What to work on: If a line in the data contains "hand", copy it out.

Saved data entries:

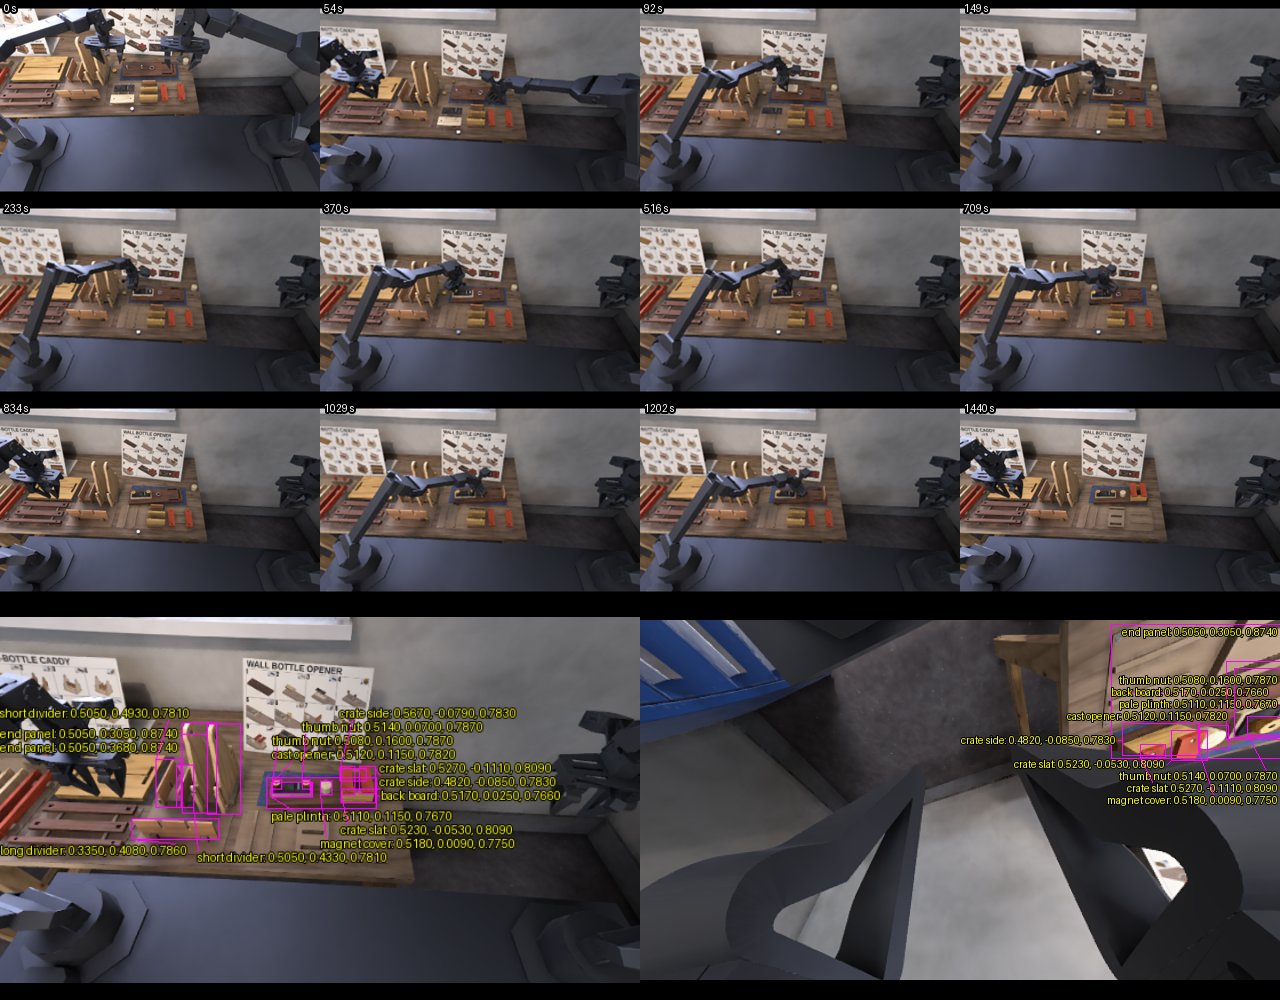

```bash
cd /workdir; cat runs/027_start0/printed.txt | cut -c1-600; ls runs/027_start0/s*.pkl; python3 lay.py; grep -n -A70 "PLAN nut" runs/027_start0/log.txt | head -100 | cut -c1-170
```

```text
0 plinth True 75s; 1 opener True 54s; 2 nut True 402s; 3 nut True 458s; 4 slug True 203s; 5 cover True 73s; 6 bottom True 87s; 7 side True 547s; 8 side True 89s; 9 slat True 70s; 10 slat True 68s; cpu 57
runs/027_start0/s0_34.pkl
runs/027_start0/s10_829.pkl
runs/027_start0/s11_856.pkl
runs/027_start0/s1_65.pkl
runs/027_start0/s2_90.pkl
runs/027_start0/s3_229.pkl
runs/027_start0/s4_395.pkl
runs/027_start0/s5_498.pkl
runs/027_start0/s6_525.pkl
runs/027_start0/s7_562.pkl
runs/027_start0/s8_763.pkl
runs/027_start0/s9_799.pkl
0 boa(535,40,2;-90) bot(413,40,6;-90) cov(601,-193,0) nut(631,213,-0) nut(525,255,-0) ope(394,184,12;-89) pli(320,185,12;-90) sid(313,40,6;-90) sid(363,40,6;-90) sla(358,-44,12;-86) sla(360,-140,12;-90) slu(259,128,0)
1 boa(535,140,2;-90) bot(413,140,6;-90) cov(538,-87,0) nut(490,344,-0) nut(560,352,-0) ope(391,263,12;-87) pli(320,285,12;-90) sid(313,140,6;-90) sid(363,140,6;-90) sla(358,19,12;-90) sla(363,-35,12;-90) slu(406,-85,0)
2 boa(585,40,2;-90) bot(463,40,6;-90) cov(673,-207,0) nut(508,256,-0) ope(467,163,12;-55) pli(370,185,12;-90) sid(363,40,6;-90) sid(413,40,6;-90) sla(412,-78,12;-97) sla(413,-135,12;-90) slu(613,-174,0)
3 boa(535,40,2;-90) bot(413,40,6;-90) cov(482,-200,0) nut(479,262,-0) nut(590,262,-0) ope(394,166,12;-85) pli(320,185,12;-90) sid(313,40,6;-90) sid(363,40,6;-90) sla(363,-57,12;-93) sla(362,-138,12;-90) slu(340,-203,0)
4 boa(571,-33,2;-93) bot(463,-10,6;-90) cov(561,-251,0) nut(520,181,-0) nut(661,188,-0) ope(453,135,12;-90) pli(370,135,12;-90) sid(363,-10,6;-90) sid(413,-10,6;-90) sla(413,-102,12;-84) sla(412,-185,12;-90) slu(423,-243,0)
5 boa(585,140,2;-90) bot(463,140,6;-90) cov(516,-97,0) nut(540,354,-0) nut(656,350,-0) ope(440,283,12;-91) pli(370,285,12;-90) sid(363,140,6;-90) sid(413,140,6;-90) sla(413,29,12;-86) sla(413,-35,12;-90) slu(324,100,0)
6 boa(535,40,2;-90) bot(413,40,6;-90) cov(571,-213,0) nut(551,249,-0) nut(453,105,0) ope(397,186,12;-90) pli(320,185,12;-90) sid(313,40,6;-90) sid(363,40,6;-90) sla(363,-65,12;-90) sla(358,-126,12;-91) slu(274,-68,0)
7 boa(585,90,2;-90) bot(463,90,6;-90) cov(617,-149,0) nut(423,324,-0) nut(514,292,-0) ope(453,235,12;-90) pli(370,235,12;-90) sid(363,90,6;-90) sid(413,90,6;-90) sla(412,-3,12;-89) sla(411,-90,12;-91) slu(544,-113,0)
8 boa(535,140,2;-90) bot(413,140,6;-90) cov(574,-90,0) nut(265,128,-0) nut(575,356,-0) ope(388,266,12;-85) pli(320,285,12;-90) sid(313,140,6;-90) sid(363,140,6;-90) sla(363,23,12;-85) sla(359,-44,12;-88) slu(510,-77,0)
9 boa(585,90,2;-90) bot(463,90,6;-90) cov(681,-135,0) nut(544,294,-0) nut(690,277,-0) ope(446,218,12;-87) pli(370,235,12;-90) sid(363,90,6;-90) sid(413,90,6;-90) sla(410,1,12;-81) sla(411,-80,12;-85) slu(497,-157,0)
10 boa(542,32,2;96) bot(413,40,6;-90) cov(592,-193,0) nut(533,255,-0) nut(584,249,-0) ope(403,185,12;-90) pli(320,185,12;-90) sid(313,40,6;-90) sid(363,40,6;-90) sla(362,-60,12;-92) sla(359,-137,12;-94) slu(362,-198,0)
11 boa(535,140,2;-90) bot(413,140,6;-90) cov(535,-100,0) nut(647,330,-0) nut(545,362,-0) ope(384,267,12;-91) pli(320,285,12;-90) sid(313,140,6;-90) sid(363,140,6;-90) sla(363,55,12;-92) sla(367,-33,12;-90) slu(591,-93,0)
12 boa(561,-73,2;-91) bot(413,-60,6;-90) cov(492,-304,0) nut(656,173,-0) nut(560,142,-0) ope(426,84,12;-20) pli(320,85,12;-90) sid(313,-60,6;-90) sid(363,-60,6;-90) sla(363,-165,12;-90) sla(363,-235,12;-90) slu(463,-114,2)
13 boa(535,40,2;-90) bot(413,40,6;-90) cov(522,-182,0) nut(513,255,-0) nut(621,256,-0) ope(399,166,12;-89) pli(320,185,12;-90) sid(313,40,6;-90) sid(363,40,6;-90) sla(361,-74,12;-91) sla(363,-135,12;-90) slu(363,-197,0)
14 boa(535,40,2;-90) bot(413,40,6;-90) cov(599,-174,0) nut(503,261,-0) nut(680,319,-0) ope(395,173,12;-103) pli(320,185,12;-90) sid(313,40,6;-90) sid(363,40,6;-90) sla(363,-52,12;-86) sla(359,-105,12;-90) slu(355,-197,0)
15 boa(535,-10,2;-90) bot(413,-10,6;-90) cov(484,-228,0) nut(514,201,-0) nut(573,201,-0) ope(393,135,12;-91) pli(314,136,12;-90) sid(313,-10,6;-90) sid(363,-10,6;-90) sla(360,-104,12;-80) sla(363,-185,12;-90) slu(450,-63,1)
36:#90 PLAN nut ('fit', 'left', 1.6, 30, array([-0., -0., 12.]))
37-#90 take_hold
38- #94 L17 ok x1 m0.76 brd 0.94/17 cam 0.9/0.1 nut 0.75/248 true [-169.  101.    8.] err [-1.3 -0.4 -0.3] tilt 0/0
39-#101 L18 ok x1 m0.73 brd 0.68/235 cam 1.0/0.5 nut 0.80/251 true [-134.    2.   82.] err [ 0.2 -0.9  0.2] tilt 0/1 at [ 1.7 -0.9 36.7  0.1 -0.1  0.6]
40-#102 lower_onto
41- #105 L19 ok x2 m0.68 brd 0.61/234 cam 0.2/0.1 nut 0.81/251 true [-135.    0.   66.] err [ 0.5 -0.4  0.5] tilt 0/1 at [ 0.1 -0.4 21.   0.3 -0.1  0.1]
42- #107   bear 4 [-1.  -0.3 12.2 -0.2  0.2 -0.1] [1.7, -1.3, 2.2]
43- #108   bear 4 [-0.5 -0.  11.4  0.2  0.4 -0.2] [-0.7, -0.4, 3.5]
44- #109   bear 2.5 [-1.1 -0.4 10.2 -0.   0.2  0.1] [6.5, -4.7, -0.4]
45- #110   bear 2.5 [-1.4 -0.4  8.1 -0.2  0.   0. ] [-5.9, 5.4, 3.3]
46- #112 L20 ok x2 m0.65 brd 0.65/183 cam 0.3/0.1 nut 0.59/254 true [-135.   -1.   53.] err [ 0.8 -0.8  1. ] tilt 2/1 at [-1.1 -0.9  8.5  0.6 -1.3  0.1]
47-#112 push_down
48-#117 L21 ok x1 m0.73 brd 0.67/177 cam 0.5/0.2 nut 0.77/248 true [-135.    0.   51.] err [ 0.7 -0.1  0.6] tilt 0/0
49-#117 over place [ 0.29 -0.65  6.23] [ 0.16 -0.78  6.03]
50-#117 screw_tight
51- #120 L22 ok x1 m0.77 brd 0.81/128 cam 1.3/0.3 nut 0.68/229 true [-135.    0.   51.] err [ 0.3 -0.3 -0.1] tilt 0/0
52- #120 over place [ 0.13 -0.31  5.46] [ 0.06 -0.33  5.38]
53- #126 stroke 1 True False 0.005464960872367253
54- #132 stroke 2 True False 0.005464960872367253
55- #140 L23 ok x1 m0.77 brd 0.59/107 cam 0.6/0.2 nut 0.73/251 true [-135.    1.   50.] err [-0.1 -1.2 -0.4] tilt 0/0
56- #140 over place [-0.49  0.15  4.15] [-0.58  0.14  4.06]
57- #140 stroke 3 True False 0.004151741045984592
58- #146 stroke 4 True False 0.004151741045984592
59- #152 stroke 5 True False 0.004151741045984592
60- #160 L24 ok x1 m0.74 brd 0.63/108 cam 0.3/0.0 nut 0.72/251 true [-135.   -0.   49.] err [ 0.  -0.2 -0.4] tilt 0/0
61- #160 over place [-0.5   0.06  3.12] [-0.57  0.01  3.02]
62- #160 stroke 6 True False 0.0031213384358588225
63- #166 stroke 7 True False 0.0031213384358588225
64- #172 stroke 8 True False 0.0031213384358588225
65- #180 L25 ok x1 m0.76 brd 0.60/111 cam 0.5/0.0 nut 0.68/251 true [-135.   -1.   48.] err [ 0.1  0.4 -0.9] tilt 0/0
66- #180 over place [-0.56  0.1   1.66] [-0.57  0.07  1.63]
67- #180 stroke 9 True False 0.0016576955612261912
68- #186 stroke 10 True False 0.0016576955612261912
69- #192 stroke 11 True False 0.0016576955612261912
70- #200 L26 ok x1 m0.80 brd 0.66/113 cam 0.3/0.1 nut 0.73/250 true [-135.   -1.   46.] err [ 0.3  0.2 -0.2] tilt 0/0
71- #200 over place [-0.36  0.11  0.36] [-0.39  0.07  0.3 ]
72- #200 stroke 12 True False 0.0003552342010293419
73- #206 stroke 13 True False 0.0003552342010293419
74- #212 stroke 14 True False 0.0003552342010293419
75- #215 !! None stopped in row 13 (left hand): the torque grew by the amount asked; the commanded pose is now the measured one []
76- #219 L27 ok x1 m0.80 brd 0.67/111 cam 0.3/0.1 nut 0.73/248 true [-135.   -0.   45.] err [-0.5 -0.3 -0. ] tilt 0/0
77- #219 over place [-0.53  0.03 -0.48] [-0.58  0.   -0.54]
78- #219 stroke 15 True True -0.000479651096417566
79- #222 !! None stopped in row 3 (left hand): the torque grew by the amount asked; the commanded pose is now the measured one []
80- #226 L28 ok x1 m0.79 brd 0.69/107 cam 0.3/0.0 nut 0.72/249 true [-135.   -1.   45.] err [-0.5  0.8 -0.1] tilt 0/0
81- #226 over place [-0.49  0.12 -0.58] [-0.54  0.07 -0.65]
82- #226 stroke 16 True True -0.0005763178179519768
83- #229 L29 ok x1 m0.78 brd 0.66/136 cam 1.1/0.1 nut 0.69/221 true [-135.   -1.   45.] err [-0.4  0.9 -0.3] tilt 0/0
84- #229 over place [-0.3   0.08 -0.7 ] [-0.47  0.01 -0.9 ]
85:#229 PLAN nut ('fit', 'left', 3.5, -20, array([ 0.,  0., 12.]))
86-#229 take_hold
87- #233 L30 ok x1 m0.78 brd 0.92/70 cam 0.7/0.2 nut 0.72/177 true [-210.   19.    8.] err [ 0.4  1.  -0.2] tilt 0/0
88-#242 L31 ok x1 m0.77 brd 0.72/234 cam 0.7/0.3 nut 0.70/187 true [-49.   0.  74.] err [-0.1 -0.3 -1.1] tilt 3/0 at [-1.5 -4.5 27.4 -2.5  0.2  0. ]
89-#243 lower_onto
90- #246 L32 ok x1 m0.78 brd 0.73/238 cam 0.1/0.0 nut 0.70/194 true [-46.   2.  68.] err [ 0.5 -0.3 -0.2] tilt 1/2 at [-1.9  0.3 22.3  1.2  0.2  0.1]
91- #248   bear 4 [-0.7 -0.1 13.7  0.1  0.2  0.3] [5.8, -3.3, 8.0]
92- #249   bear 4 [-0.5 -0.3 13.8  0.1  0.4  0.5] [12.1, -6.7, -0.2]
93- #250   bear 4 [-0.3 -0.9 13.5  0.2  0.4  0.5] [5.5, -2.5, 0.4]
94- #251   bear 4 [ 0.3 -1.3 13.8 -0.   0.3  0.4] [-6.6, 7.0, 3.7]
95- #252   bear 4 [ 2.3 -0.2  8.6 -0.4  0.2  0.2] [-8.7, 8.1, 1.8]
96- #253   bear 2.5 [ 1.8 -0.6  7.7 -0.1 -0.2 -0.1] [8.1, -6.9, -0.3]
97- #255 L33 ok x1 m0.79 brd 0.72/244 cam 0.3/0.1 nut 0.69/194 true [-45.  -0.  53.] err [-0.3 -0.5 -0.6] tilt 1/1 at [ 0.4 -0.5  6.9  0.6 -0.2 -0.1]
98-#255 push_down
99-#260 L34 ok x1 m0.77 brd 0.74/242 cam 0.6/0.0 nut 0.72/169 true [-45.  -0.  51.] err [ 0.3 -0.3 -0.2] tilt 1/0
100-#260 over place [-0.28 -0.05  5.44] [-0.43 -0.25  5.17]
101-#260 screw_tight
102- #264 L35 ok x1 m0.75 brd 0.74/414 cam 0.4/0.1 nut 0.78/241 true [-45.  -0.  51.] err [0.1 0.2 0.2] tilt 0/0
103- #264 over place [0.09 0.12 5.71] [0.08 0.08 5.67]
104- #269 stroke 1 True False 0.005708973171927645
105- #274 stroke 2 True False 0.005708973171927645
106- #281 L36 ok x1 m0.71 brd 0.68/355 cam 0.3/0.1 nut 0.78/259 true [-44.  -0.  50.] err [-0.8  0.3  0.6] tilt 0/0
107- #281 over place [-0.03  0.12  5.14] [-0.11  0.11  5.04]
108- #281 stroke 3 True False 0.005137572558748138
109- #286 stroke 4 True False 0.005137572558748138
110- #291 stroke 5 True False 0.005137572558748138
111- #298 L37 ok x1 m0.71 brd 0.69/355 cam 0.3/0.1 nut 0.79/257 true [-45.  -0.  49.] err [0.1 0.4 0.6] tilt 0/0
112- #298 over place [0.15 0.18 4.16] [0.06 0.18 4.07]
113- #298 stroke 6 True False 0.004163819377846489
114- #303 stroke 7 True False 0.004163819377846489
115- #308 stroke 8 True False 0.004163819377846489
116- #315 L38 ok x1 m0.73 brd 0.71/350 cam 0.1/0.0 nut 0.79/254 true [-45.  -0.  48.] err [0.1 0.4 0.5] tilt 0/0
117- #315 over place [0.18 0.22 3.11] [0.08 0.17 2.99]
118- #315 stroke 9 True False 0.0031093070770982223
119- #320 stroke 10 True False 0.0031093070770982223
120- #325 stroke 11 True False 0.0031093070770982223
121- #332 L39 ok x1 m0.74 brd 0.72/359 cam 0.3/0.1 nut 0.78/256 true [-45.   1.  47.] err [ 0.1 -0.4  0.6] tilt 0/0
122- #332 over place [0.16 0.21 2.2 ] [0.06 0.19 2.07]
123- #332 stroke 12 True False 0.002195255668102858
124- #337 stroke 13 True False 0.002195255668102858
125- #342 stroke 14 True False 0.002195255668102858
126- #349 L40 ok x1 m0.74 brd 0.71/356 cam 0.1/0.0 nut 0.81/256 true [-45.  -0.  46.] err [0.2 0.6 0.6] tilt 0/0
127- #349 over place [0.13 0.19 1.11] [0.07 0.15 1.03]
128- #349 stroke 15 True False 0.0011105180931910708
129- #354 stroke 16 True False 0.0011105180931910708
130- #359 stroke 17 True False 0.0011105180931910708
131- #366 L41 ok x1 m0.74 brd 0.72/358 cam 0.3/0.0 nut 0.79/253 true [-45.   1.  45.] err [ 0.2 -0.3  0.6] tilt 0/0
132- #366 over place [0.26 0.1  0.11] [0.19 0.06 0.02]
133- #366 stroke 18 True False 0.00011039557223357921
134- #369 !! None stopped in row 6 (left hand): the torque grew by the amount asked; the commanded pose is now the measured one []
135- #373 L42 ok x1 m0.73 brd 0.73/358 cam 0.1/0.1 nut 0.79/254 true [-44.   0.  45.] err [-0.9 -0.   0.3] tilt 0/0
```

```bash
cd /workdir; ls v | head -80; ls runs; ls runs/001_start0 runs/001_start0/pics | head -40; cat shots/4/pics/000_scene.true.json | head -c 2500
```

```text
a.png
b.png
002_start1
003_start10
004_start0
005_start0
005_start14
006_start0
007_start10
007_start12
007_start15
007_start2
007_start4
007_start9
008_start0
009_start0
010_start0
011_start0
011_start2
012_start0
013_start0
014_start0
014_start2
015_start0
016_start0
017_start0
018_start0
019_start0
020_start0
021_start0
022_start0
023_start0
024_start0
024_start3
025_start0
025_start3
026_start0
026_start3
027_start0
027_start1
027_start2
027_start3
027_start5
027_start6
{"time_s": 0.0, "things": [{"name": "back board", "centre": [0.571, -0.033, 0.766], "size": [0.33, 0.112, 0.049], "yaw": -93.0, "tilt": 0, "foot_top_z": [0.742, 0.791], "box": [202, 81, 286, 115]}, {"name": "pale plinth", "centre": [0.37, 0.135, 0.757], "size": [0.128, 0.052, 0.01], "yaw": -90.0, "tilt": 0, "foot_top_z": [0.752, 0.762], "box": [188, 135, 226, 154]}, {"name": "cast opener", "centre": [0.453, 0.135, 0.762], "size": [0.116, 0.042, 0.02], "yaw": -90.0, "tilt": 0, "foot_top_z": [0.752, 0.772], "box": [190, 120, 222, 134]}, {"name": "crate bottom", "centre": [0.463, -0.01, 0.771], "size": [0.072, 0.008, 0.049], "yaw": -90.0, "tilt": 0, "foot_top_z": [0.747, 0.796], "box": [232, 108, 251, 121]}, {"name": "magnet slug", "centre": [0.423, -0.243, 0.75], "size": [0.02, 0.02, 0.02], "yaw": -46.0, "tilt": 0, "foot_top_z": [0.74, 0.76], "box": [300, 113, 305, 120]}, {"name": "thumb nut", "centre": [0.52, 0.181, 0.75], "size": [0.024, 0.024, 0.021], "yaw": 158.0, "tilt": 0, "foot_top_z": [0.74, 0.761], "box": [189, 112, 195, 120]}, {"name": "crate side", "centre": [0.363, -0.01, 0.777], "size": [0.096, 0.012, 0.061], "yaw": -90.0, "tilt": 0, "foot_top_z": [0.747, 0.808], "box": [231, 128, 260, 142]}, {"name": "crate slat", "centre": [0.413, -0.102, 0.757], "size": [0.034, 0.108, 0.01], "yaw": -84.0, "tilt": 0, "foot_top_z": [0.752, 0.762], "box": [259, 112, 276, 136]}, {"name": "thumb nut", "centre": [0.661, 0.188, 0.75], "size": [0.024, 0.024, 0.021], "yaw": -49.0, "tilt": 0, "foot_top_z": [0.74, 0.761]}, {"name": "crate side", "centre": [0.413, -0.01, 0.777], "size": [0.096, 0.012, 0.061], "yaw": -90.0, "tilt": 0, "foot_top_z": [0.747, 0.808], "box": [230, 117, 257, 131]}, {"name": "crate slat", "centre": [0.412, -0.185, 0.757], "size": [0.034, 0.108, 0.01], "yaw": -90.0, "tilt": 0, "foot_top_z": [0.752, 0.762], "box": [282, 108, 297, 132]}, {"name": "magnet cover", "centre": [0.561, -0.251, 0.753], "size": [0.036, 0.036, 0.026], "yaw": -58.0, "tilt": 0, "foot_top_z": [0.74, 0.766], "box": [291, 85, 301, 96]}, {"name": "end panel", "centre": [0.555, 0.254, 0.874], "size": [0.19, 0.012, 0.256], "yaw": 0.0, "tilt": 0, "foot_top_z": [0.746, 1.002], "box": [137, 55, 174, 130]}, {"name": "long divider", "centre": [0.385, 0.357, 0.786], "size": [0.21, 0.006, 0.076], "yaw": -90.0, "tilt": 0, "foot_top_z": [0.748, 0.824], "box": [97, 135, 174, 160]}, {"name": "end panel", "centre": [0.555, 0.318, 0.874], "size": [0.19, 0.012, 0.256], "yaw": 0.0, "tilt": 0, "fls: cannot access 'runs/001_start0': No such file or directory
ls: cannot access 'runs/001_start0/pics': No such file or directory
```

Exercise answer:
75- #215 !! None stopped in row 13 (left hand): the torque grew by the amount asked; the commanded pose is now the measured one []
79- #222 !! None stopped in row 3 (left hand): the torque grew by the amount asked; the commanded pose is now the measured one []
134- #369 !! None stopped in row 6 (left hand): the torque grew by the amount asked; the commanded pose is now the measured one []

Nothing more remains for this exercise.